One-step anatomic and function testing by cardiac CT versus second-line functional testing in symptomatic patients with coronary artery stenosis: head-to-head comparison of CT-derived fractional flow reserve and myocardial perfusion imaging.

AIMS CT-QFR is a novel coronary computed tomography angiography (CTA) based method for on-site evaluation of patients with suspected obstructive coronary artery disease (CAD). We compared the diagnostic performance of CT-QFR with myocardial perfusion scintigraphy (MPS) and cardiovascular magnetic resonance (CMR) as second-line tests in patients with suspected obstructive CAD after coronary CTA. METHODS AND RESULTS Paired analysis of CT-QFR and MPS or CMR, with an invasive FFR-based classification as reference standard.

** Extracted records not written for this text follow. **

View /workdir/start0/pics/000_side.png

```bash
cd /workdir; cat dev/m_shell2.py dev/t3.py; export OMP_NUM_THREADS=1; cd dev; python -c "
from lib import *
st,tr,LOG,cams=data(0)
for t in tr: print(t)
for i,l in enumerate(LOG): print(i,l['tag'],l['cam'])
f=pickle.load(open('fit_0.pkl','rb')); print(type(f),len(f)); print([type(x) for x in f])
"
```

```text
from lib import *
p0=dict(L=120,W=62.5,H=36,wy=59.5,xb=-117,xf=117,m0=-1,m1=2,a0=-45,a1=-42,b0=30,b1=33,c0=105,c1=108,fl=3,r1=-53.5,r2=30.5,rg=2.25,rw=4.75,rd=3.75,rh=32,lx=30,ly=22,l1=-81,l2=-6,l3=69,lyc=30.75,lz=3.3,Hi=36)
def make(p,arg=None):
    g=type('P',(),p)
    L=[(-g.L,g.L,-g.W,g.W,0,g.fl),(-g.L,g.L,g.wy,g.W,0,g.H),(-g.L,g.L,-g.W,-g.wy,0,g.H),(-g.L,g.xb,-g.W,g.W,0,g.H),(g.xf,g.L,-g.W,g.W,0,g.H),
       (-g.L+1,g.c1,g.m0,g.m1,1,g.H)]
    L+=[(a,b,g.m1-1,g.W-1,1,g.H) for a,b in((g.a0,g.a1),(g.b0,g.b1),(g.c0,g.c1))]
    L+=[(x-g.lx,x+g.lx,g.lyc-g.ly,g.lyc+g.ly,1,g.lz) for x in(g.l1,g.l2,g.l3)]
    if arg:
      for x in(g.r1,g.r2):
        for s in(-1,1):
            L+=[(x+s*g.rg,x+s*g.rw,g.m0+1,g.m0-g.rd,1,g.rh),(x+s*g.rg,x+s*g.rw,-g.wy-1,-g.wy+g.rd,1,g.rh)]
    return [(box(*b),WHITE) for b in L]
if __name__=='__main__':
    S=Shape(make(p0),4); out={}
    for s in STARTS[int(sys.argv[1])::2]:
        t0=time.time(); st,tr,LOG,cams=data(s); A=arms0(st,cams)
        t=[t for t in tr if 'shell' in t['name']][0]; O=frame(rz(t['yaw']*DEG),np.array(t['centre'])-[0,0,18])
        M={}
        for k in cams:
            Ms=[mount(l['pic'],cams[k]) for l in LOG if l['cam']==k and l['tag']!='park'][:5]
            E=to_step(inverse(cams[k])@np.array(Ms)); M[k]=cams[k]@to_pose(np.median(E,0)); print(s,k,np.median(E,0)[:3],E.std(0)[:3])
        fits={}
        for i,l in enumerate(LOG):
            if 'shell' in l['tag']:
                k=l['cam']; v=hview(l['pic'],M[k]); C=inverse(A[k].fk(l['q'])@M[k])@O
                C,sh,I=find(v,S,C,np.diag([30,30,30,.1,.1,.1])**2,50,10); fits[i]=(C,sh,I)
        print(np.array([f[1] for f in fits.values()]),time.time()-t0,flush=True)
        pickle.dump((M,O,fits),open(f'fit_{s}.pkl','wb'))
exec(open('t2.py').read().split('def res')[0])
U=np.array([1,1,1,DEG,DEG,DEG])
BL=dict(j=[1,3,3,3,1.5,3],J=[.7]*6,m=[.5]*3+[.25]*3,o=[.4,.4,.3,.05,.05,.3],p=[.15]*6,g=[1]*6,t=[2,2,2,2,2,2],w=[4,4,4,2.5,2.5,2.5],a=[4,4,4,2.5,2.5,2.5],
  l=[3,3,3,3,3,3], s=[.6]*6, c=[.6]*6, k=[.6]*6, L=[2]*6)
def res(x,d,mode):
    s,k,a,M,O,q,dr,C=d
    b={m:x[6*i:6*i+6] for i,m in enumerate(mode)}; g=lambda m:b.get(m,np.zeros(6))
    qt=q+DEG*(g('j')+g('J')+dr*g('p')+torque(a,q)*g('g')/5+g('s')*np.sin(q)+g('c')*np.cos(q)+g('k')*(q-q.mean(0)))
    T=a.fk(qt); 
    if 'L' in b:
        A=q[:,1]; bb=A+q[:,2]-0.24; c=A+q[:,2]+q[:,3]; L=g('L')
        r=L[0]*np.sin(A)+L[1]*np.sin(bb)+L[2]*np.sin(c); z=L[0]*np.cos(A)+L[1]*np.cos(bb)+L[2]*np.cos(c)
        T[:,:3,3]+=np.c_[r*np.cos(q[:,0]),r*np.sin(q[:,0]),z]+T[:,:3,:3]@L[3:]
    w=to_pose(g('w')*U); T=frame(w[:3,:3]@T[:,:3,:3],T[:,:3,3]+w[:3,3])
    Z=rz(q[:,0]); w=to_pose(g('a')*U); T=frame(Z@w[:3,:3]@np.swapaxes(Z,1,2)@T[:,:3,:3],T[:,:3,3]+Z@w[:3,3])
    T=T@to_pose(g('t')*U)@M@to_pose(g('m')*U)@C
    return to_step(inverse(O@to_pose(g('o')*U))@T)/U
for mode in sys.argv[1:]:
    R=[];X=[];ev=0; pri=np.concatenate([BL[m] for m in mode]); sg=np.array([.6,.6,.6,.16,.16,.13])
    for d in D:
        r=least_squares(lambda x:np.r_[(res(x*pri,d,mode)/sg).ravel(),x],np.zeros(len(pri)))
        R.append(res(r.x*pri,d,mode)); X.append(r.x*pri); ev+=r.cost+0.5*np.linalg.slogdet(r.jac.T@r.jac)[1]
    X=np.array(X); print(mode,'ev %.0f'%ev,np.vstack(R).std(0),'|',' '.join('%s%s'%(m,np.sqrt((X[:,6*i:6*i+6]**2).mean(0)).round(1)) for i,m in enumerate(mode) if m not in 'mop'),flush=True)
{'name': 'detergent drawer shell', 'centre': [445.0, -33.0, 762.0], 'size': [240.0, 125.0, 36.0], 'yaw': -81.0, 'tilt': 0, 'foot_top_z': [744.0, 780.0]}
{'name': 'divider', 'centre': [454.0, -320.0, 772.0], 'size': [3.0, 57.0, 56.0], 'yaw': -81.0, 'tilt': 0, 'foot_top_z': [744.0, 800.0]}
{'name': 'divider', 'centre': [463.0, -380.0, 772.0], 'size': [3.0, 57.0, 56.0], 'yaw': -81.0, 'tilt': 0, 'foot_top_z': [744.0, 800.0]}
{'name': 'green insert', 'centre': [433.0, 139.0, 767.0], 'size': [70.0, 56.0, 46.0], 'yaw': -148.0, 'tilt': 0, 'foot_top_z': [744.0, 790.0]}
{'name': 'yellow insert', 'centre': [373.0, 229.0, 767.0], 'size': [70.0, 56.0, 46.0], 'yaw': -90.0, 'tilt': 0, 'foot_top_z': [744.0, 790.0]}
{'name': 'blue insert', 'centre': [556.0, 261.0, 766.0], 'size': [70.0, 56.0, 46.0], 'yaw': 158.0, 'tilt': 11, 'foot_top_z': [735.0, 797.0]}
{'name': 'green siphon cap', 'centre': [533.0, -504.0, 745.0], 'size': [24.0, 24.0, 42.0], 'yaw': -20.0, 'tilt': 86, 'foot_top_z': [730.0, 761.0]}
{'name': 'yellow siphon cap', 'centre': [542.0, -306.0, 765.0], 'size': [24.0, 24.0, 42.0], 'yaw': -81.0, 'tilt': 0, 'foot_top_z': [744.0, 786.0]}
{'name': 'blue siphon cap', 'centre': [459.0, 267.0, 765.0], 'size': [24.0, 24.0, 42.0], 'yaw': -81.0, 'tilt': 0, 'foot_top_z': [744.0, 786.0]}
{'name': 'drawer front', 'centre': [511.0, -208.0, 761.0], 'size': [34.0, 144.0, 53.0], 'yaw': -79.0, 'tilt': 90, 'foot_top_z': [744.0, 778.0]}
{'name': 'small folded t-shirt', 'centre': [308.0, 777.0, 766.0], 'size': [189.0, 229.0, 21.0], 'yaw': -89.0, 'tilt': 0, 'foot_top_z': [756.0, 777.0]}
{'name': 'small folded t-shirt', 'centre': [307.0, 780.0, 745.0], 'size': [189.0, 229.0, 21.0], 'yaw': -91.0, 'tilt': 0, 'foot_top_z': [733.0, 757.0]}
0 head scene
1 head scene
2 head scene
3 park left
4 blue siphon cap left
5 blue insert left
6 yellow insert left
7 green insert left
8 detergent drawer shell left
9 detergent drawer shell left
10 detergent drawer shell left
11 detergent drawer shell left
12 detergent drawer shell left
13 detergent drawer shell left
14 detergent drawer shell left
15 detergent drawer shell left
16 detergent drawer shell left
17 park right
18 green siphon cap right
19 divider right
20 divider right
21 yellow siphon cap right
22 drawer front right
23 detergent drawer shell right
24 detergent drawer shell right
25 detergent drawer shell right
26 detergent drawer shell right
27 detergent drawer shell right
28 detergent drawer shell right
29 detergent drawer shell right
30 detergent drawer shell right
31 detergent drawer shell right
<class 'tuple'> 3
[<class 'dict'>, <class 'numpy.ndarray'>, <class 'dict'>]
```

Symptomatic patients with >50% diameter stenosis on coronary CTA were randomized to MPS or CMR and referred for invasive coronary angiography. The rate of coronary CTA not feasible for CT-QFR analysis was 17%. Paired patient-level data were available for 118 patients in the MPS group and 113 in the CMR group, respectively. Patient-level diagnostic accuracy was better for CT-QFR than for both MPS ((82.2% (95%CI 75.2-89.2) vs. 70.3% (95%CI 62.0-78.7), p=0.029) and CMR ((77.0% (95%CI 69.1-84.9) vs. 65.5% (95%CI 56.6-74.4), p=0.047). Following a positive coronary CTA and with the intention-to diagnose, CT-QFR, CMR and MPS were equally suitable as rule-in and rule-out modalities. CONCLUSIONS The diagnostic performance of CT-QFR as second-line test was at least similar to MPS and CMR for the evaluation of obstructive coronary artery disease in symptomatic patients presenting with ≥50% diameter stenosis on coronary CTA.